Chapter 62 The Hunter – Seven

THE HUNTER

SEVEN

Somehow, we make it away from the villa and the Costa Brava without interference or incident.

I can't help the needling feeling that the only reason is because he wanted us to, and I'm not fucking ready to think about what that means yet.

We switched cars three hours ago and doubled back, ditching the gear and showering off the blood to head inland toward the Girona airport. But every mile we've put between Ro's last known location and where we're headed has felt like another nail being hammered into her coffin.

There has to be a trail here.

Something that can lead to where she's been taken.

Rationally, I know Ambrose wouldn't leave a loose end for us to find, and I saw with my own eyes that he left not a single member of his staff alive to question.

But…I can't leave without trying. Shouldn't we try?

Atticus pulls off the highway toward the airport, and I watch a plane fly overhead, taking off into the night.

Nope.

Can't do it.

"Stop the car."

Atticus's forehead wrinkles. "What?"

"Pull over."

"Sev—"

"Okay then—" I unbuckle my seat belt and start to open the passenger door when Atty curses and finally pulls off the road to a barrage of honking horns behind us.

"Fuck, Seven," he snaps, grabbing me by the sweater to stop me from jumping out of the car. "What are you doing?"

"I can't do it, man."

"Do what?"

"Leave."

I throw my hands through my hair, feeling little bits of dried, crusted blood still stuck to my scalp that didn't wash off in the motel shower.

"You have to have something to go on, Atticus. Any kind of lead—I don't care what it is—just something. I can't fly across the ocean when she could still be here."

"We don't have time for this, Sev," Elijah argues weakly from the back seat. "We're already wasting time."

"We haven't heard from Céline since we told her to get out of Boone. She might need our help, too. And Ellie? We have to get back. We need to regroup. It's not just Julian—I have the footage from E's English lesson with Aurora. There could be more clues there."

My black sweater tears when I pull away from him, the heat clawing back up my spine.

I can't afford to think about Ellie. Or Céline. Not yet.

We don't know they're in imminent danger right now.

We do know Ro is.

"Wait," I say, stopping with one foot out the door. "You said more clues. What do you mean? Did you already get something from going over the footage while we were still at the villa?"

And not fucking say anything?

"It might not be anything," he rushes to say. "I need to look into it, Sev. I need to get home. I need to get a hold of my contacts—get my hands on my computer. We need—"

"What is it? Tell me."

"Seven." Eli's tone has shifted. It's sharp now, and it punches through my armor more than Atticus's blunt growls ever could. "Get back in the car."

"I can't, E." Then to Atticus, "Give me the lead."

His hands tighten on the steering wheel. He sighs.

"I'm not asking you to stay with me," I hiss. "You guys go. Go check on Cee and Ellie. Talk to Julian. Do what you need to do. This is what I need to do."

Elijah pinches the bridge of his nose. "Sev, you don't even speak the language."
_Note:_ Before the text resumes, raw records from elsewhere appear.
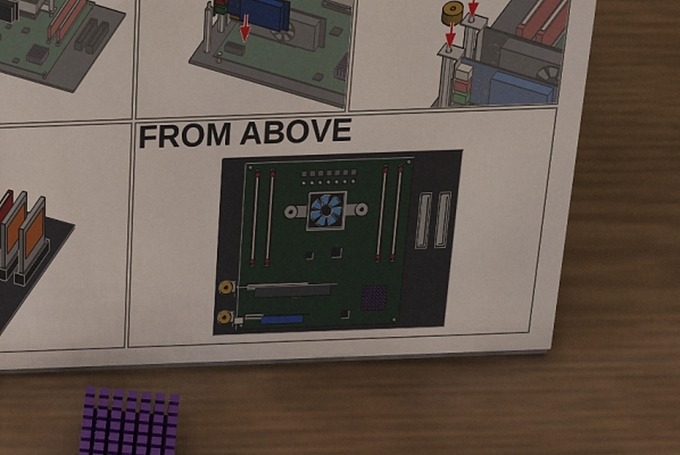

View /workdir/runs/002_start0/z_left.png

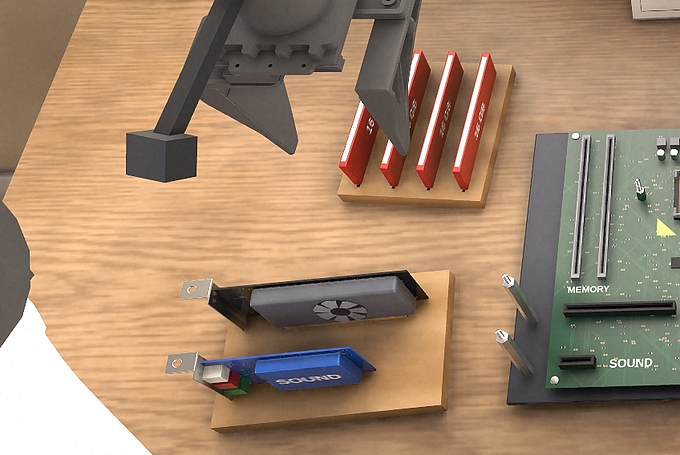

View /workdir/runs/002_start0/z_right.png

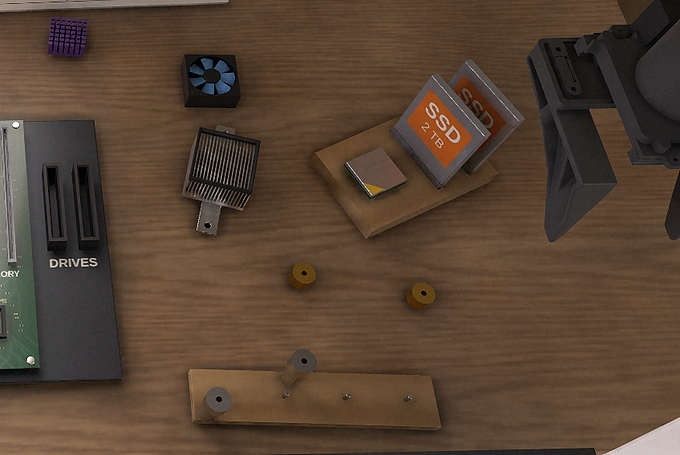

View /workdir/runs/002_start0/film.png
"The language I intend to use is a very universal one."

"We ditched our gear fifty miles back," Atticus argues, but I show him he's wrong, pulling my hooked blade from where I stashed it in the side of the passenger door. It glints in the headlights of the passing cars until Atticus shoves it out of sight.

"This is all I need. Now give me the lead, or I'll find my own."

Atticus slams his palms on the wheel, then sags in his seat and digs into his pocket for the stack of passports under our newest aliases. He thumbs through them roughly and hands me mine.

When I go to grab it from him, he doesn't let go. "Forty-eight hours," he says. "I'm booking you a flight home in forty-eight hours from now. Don't make me waste more time coming back here to drag your ass home."

"The lead?"

"Coyote," he says. "In my military training, there were stories about a guy with that code name. They said he defected. Went dark. I think he had connections in Spain."

"Road Runner," Eli mutters from the back seat, and I remember that weird shift in conversation during their English lesson. Wile E. Coyote was the one chasing Road Runner.

"I could be misinterpreting. It could be nothing," Atty argues.

"Or it could be something."

I pull the passport from Atticus's fingers and throw up my hood, turning away from the road. If I only have forty-eight hours, I won't waste them.